Photo from Stacy Lutner Ritchey

David Gordon was originally from Jamaica before he graduated from Northeast Philadelphia flight school. Today, Gordon doesn't spend his days piloting aircrafts. Rather, he works as one of the 125 patrol officers that make up the little-known safety program Penn Walks.

Penn Walks is a walking escort service that has been offered by the Division of Public Safety for the past 21 years, Director of Security Services for the Division of Public Safety Cherie Heller said. They complete around 1,400 trips every month.

Although not technically part of Penn Police Department, Penn Walks acts as “the eyes and ears of the force,” Gordon said. Escorts are always in radio communication with both Penn Police and the Penn 511 Center and have the ability to call officers if the need arises.

But although the program has attempted to advertise its services through initiatives like its poster campaign partnership with the Undergraduate Assembly and the Medical Emergency Response Team last year, many students say they are not aware of Penn Walk’s existence.

“I’ve never even heard of Penn Walks before,” College sophomore Ila Sethi said. “They need better marketing because most people don’t use their services.”

These services include a 24 hours a day, 365 days a year escort for anyone in University City who phones the Penn Walks number, utilizes Penn’s blue light system or asks a Public Safety Officer. Penn Walks covers the area between Market Street to Baltimore Avenue and between 30th and 43rd streets with extended area before 3 a.m. to 50th Street. 

Students who do use the service said that they used it early in their freshman year when they were unfamiliar with campus.

“I was new to Penn and I didn’t want to walk home by myself,” College sophomore Rachel Liu said, after noting she didn’t know anyone else who used the program. “I definitely think there’s no shame in utilizing it, especially given the rise of armed robberies around Penn’s campus.”

College sophomore Colleen Campbell said the distinguishing factor of her Penn Walks experience in her first semester freshman year was how “friendly” the escort was — a characteristic that Penn Walks specifically seeks in possible escorts.  

“We do a hiring process just for Penn Walks looking at communication skills, emotional intelligence [and] a friendly personality,” said District Portfolio Manager for Allied Universal Security Services Yaya Diakite. Fourty-three percent of Allied Security officers are familiar with the area and call West Philadelphia home.

Escorts like Twanda Daniels form the backbone of the program and can work anywhere from 30 to 40 hours a week. Daniels has worked for Penn Walks for the past 20 years, following her four-year stint in the Army.
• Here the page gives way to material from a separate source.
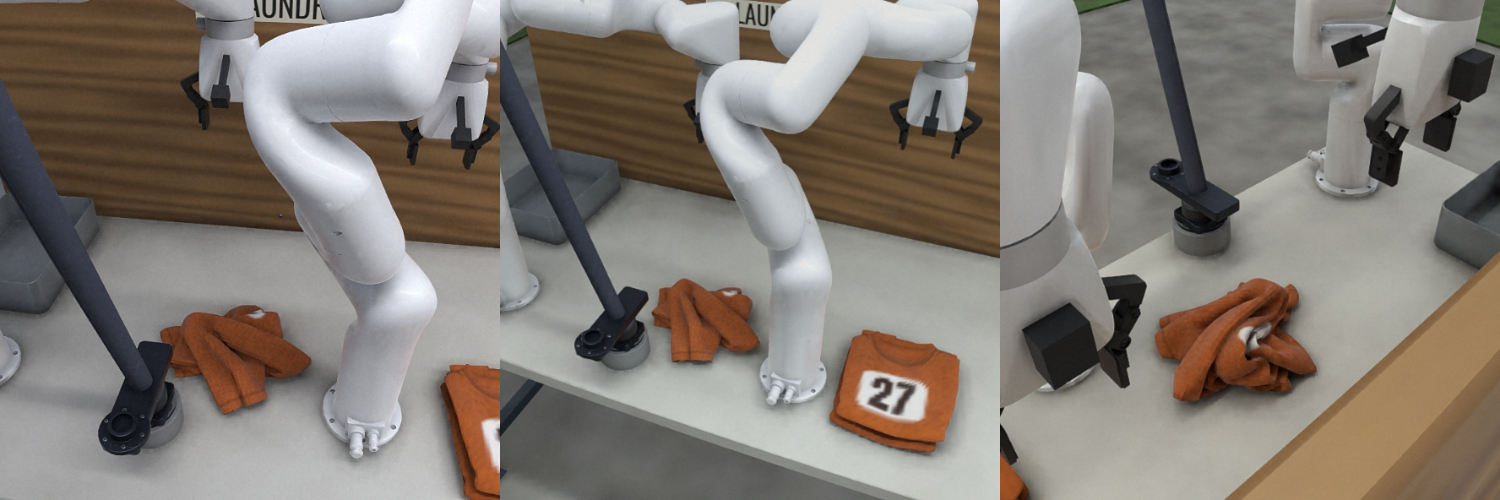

“Since I’ve been doing Penn Walks, I’ve met a lot of people and I made a lot of friends out of the deal,” said Daniels, recalling a few students who would request her specifically. “I love meeting people.”

Although Heller said the program has seen an “increased interest," many students remain skeptical, and often embarrassed, about having used the service. A few students declined being quoted for this article.

But Gordon maintained that Penn Walks is a “very, very important” service for Penn to have as it protects the safety of students like Campbell and Liu, who both said they would use the service again.

“It was a very pleasant experience,” Liu said. “If you have those resources, why wouldn’t you use them?”